Aristotle

Aristotle says, for example, that the just individual will distribute goods in accordance with virtue or merit, and there is no suggestion here that this injunction might sometimes African Mango be ethically suspended or superseded in the name of overall good consequences. Moreover, certain sorts of actions—for example, adultery and matricide—are cheap wedding dresses
said to be always wrong, and such absolute prohibitions seem to penny stocks to watch” place Aristotle with the deontologists and against the consequentialists, once again, therefore, calling the whole teleological/ deontological distinction into question. Does this mean that we have no use for the idea of a teleological ethics? Not quite. The problems we have encountered come from the assumption that ancient trade show booths virtue ethics and modern consequentialism are (most) usefully classifi ed together and the assumption that teleology and deontology
sole f80 together exhaust the possibilities for ethics. But if, in line with etymology, we were to conceive teleological ethics more narrowly as the sort of ethics electric cigarette that prescribes certain goals, purposes, or ends for agents, then we could avoid the just- mentioned assumptions and still have a useful distinction.
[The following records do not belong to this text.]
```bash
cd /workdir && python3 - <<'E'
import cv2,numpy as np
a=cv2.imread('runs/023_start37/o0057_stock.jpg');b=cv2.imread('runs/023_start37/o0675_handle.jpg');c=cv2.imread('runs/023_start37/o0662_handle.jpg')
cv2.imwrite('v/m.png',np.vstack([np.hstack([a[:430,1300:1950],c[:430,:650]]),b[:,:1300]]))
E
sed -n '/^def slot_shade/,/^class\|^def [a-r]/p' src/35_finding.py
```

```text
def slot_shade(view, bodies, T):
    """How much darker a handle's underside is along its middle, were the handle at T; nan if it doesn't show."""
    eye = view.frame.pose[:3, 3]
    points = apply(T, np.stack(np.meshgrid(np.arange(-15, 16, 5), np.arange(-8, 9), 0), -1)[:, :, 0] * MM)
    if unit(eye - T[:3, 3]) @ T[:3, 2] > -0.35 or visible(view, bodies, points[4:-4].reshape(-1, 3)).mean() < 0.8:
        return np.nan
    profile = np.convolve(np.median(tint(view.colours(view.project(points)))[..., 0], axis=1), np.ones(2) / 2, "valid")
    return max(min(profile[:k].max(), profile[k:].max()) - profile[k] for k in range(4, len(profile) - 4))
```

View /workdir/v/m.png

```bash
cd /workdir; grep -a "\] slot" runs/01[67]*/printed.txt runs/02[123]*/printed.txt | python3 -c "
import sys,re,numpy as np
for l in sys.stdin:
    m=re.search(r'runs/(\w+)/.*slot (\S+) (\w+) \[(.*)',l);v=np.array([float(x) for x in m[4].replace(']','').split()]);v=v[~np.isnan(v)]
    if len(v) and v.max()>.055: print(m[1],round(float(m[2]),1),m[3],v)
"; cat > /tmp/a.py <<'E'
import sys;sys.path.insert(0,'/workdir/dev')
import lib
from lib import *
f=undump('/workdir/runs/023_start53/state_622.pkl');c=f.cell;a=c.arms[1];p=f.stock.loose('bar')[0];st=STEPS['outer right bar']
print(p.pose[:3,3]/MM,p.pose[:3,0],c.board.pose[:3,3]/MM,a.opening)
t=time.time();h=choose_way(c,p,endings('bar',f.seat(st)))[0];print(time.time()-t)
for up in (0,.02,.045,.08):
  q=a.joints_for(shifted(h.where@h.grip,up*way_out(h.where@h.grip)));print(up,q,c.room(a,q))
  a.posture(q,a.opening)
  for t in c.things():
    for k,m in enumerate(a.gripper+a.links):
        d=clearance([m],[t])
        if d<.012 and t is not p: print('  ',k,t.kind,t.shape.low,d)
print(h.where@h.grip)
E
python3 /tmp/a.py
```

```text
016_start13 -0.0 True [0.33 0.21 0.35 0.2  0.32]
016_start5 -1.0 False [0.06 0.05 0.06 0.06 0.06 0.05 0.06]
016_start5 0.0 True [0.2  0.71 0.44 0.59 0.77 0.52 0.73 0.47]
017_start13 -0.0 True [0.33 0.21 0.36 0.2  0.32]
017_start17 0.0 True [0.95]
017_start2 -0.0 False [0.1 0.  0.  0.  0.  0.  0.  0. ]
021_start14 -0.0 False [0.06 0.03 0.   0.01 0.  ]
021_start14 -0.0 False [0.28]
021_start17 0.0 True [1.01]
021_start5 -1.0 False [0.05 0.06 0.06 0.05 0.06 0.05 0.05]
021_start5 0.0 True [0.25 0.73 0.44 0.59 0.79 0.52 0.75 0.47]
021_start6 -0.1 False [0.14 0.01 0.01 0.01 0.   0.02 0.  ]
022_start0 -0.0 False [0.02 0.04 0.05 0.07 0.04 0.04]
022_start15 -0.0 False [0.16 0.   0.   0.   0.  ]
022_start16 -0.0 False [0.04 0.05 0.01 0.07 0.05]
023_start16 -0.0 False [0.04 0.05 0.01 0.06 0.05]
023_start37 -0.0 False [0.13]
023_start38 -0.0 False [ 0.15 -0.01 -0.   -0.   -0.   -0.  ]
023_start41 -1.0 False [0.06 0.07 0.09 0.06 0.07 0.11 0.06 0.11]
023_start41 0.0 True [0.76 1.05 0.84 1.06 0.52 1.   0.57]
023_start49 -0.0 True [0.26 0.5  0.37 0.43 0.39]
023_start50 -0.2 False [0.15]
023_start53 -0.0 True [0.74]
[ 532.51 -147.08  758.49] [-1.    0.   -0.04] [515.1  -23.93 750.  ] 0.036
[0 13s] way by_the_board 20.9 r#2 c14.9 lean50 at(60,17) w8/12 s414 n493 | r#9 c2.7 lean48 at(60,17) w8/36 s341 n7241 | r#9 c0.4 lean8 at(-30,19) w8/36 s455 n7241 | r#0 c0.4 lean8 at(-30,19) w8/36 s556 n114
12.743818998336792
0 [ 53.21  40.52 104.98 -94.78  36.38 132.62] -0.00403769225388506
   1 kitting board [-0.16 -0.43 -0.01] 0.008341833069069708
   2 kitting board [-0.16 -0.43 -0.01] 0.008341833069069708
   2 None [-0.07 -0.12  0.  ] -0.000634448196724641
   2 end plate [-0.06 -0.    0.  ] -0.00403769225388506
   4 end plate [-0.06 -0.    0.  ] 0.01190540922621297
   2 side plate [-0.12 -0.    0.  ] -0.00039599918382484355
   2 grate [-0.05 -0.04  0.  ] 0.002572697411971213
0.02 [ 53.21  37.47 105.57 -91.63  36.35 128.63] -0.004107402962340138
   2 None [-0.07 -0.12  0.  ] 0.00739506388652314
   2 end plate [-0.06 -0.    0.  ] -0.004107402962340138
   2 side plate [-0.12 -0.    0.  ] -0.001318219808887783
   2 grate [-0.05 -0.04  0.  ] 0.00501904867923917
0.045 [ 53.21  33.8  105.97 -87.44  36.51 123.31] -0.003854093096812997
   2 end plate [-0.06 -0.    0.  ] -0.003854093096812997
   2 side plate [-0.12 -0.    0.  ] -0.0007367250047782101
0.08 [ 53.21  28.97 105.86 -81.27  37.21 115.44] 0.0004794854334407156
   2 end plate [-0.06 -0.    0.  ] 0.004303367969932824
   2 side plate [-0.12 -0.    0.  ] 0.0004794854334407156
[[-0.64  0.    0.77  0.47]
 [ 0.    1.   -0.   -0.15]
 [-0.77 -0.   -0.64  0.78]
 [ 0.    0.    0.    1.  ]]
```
After all, some forms of ethics—for example, various forms of the “self-realization” ethics "">SEO Services so characteristic of British neo-Hegelianism—do seem to tell the agent consciously to strive for or seek certain goals, and it might be useful to be able to distinguish such views from approaches to morality that don’t require particular purposes in
leather furniture agents (even if they do require the agent somehow to produce good results or consequences). Alternatively, we might reserve the term “teleological” for forms of ethics that derive from or accompany a teleological metaphysics or (philosophy of ) science; and this narrow usage would also, I think, escape the pokies diffi culties that a more overarching construal of teleology appears to create. But such more specifi c or narrower usages do render the idea of teleological ethics less important as a classifi catory notion, and it may even be email lists possible that future philosophical/ ethical encyclopedias will not feel the same need to explain the notion that they certainly have felt up till now.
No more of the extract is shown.